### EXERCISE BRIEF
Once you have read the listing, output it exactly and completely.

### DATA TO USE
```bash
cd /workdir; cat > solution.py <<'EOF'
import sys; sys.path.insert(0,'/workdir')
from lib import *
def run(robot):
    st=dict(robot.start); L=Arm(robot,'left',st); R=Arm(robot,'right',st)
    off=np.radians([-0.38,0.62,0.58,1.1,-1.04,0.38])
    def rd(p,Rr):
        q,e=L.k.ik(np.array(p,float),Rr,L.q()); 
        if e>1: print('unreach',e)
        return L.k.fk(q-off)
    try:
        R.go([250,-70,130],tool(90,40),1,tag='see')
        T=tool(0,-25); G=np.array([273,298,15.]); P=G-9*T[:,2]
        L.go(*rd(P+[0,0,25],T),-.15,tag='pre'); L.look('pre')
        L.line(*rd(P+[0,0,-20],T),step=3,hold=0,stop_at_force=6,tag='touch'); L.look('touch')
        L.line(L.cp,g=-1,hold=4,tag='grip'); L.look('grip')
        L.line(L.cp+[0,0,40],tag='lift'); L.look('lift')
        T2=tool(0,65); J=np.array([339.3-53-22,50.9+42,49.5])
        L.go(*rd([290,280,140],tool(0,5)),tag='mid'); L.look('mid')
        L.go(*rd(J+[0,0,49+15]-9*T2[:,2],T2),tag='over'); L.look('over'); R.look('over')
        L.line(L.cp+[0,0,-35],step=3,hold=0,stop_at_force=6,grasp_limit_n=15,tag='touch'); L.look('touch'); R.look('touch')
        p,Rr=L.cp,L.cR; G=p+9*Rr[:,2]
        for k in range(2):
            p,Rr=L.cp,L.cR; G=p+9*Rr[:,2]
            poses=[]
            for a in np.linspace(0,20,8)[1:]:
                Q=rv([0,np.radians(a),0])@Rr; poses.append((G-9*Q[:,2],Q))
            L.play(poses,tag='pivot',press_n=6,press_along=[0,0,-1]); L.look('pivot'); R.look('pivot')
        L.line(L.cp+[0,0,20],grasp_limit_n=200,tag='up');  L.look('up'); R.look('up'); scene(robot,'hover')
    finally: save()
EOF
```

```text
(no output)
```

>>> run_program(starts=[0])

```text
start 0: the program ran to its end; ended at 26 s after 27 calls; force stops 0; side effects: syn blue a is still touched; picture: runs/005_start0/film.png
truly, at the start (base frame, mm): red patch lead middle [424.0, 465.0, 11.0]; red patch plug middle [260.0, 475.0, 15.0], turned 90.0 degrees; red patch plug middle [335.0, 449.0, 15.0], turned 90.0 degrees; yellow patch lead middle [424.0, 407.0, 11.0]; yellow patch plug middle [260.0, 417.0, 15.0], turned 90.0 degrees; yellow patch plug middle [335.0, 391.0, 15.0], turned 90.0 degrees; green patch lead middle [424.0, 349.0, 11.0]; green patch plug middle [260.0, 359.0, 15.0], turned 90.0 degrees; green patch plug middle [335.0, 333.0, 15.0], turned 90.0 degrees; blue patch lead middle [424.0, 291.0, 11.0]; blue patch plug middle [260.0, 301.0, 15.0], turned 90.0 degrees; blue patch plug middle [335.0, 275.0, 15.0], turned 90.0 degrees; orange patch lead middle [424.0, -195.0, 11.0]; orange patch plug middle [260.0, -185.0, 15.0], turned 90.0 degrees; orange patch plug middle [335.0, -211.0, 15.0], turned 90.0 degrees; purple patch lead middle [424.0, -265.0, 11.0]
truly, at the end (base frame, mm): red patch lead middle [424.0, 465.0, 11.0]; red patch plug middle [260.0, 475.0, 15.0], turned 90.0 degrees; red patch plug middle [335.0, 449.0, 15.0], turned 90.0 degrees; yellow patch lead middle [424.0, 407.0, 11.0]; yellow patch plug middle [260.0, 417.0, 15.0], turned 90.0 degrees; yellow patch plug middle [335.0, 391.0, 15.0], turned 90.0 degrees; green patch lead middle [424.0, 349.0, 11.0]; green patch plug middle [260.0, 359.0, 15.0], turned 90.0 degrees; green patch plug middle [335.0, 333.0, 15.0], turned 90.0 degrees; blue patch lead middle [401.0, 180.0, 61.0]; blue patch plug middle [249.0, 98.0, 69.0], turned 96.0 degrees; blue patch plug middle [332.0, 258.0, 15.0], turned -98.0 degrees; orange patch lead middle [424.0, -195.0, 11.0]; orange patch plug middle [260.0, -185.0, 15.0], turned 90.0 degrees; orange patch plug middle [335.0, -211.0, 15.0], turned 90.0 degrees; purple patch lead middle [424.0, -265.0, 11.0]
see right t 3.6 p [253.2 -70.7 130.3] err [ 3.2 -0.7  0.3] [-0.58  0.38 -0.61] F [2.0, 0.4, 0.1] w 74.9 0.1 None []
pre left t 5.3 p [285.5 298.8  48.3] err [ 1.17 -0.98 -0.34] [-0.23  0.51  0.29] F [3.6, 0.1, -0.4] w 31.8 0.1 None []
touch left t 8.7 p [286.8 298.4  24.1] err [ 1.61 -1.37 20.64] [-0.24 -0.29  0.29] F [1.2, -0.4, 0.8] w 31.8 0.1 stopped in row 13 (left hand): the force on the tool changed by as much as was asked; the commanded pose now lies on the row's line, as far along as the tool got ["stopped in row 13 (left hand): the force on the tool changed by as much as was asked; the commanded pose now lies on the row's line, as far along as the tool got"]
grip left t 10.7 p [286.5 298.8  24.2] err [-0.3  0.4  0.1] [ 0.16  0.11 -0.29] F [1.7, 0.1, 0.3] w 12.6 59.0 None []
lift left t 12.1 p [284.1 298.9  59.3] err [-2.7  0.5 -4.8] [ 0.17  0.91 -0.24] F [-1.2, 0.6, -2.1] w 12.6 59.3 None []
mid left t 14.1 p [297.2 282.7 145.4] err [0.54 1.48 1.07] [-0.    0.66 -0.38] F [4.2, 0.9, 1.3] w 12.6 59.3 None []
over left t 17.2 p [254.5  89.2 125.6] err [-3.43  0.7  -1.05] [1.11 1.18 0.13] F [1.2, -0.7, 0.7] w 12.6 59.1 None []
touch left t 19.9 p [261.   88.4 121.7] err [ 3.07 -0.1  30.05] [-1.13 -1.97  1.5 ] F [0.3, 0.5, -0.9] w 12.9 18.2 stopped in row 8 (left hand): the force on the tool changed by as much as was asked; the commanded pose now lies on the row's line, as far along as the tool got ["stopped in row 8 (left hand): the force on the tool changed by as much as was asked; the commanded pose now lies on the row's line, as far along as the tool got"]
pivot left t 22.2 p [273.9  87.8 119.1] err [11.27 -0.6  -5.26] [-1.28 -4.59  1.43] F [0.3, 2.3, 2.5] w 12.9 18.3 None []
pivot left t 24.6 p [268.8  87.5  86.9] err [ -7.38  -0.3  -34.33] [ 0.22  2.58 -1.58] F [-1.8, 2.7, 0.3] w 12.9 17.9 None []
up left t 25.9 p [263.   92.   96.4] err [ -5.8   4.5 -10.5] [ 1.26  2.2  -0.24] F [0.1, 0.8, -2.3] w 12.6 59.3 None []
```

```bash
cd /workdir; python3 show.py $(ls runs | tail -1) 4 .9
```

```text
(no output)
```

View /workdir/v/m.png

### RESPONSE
```bash
cd /workdir; cat > solution.py <<'EOF'
import sys; sys.path.insert(0,'/workdir')
from lib import *
def run(robot):
    st=dict(robot.start); L=Arm(robot,'left',st); R=Arm(robot,'right',st)
    off=np.radians([-0.38,0.62,0.58,1.1,-1.04,0.38])
    def rd(p,Rr):
        q,e=L.k.ik(np.array(p,float),Rr,L.q()); 
        if e>1: print('unreach',e)
        return L.k.fk(q-off)
    try:
        R.go([250,-70,130],tool(90,40),1,tag='see')
        T=tool(0,-25); G=np.array([273,298,15.]); P=G-9*T[:,2]
        L.go(*rd(P+[0,0,25],T),-.15,tag='pre'); L.look('pre')
        L.line(*rd(P+[0,0,-20],T),step=3,hold=0,stop_at_force=6,tag='touch'); L.look('touch')
        L.line(L.cp,g=-1,hold=4,tag='grip'); L.look('grip')
        L.line(L.cp+[0,0,40],tag='lift'); L.look('lift')
        T2=tool(0,65); J=np.array([339.3-53-22,50.9+42,49.5])
        L.go(*rd([290,280,140],tool(0,5)),tag='mid'); L.look('mid')
        L.go(*rd(J+[0,0,49+15]-9*T2[:,2],T2),tag='over'); L.look('over'); R.look('over')
        L.line(L.cp+[0,0,-35],step=3,hold=0,stop_at_force=6,grasp_limit_n=15,tag='touch'); L.look('touch'); R.look('touch')
        p,Rr=L.cp,L.cR; G=p+9*Rr[:,2]
        for k in range(2):
            p,Rr=L.cp,L.cR; G=p+9*Rr[:,2]
            poses=[]
            for a in np.linspace(0,20,8)[1:]:
                Q=rv([0,np.radians(a),0])@Rr; poses.append((G-9*Q[:,2],Q))
            L.play(poses,tag='pivot',press_n=6,press_along=[0,0,-1]); L.look('pivot'); R.look('pivot')
        L.line(L.cp+[0,0,20],grasp_limit_n=200,tag='up');  L.look('up'); R.look('up'); scene(robot,'hover')
    finally: save()
EOF
```

```text
(no output)
```

>>> run_program(starts=[0])

```text
start 0: the program ran to its end; ended at 26 s after 27 calls; force stops 0; side effects: syn blue a is still touched; picture: runs/005_start0/film.png
truly, at the start (base frame, mm): red patch lead middle [424.0, 465.0, 11.0]; red patch plug middle [260.0, 475.0, 15.0], turned 90.0 degrees; red patch plug middle [335.0, 449.0, 15.0], turned 90.0 degrees; yellow patch lead middle [424.0, 407.0, 11.0]; yellow patch plug middle [260.0, 417.0, 15.0], turned 90.0 degrees; yellow patch plug middle [335.0, 391.0, 15.0], turned 90.0 degrees; green patch lead middle [424.0, 349.0, 11.0]; green patch plug middle [260.0, 359.0, 15.0], turned 90.0 degrees; green patch plug middle [335.0, 333.0, 15.0], turned 90.0 degrees; blue patch lead middle [424.0, 291.0, 11.0]; blue patch plug middle [260.0, 301.0, 15.0], turned 90.0 degrees; blue patch plug middle [335.0, 275.0, 15.0], turned 90.0 degrees; orange patch lead middle [424.0, -195.0, 11.0]; orange patch plug middle [260.0, -185.0, 15.0], turned 90.0 degrees; orange patch plug middle [335.0, -211.0, 15.0], turned 90.0 degrees; purple patch lead middle [424.0, -265.0, 11.0]
truly, at the end (base frame, mm): red patch lead middle [424.0, 465.0, 11.0]; red patch plug middle [260.0, 475.0, 15.0], turned 90.0 degrees; red patch plug middle [335.0, 449.0, 15.0], turned 90.0 degrees; yellow patch lead middle [424.0, 407.0, 11.0]; yellow patch plug middle [260.0, 417.0, 15.0], turned 90.0 degrees; yellow patch plug middle [335.0, 391.0, 15.0], turned 90.0 degrees; green patch lead middle [424.0, 349.0, 11.0]; green patch plug middle [260.0, 359.0, 15.0], turned 90.0 degrees; green patch plug middle [335.0, 333.0, 15.0], turned 90.0 degrees; blue patch lead middle [401.0, 180.0, 61.0]; blue patch plug middle [249.0, 98.0, 69.0], turned 96.0 degrees; blue patch plug middle [332.0, 258.0, 15.0], turned -98.0 degrees; orange patch lead middle [424.0, -195.0, 11.0]; orange patch plug middle [260.0, -185.0, 15.0], turned 90.0 degrees; orange patch plug middle [335.0, -211.0, 15.0], turned 90.0 degrees; purple patch lead middle [424.0, -265.0, 11.0]
see right t 3.6 p [253.2 -70.7 130.3] err [ 3.2 -0.7  0.3] [-0.58  0.38 -0.61] F [2.0, 0.4, 0.1] w 74.9 0.1 None []
pre left t 5.3 p [285.5 298.8  48.3] err [ 1.17 -0.98 -0.34] [-0.23  0.51  0.29] F [3.6, 0.1, -0.4] w 31.8 0.1 None []
touch left t 8.7 p [286.8 298.4  24.1] err [ 1.61 -1.37 20.64] [-0.24 -0.29  0.29] F [1.2, -0.4, 0.8] w 31.8 0.1 stopped in row 13 (left hand): the force on the tool changed by as much as was asked; the commanded pose now lies on the row's line, as far along as the tool got ["stopped in row 13 (left hand): the force on the tool changed by as much as was asked; the commanded pose now lies on the row's line, as far along as the tool got"]
grip left t 10.7 p [286.5 298.8  24.2] err [-0.3  0.4  0.1] [ 0.16  0.11 -0.29] F [1.7, 0.1, 0.3] w 12.6 59.0 None []
lift left t 12.1 p [284.1 298.9  59.3] err [-2.7  0.5 -4.8] [ 0.17  0.91 -0.24] F [-1.2, 0.6, -2.1] w 12.6 59.3 None []
mid left t 14.1 p [297.2 282.7 145.4] err [0.54 1.48 1.07] [-0.    0.66 -0.38] F [4.2, 0.9, 1.3] w 12.6 59.3 None []
over left t 17.2 p [254.5  89.2 125.6] err [-3.43  0.7  -1.05] [1.11 1.18 0.13] F [1.2, -0.7, 0.7] w 12.6 59.1 None []
touch left t 19.9 p [261.   88.4 121.7] err [ 3.07 -0.1  30.05] [-1.13 -1.97  1.5 ] F [0.3, 0.5, -0.9] w 12.9 18.2 stopped in row 8 (left hand): the force on the tool changed by as much as was asked; the commanded pose now lies on the row's line, as far along as the tool got ["stopped in row 8 (left hand): the force on the tool changed by as much as was asked; the commanded pose now lies on the row's line, as far along as the tool got"]
pivot left t 22.2 p [273.9  87.8 119.1] err [11.27 -0.6  -5.26] [-1.28 -4.59  1.43] F [0.3, 2.3, 2.5] w 12.9 18.3 None []
pivot left t 24.6 p [268.8  87.5  86.9] err [ -7.38  -0.3  -34.33] [ 0.22  2.58 -1.58] F [-1.8, 2.7, 0.3] w 12.9 17.9 None []
up left t 25.9 p [263.   92.   96.4] err [ -5.8   4.5 -10.5] [ 1.26  2.2  -0.24] F [0.1, 0.8, -2.3] w 12.6 59.3 None []
```

```bash
cd /workdir; python3 show.py $(ls runs | tail -1) 4 .9
```

```text
(no output)
```

View /workdir/v/m.png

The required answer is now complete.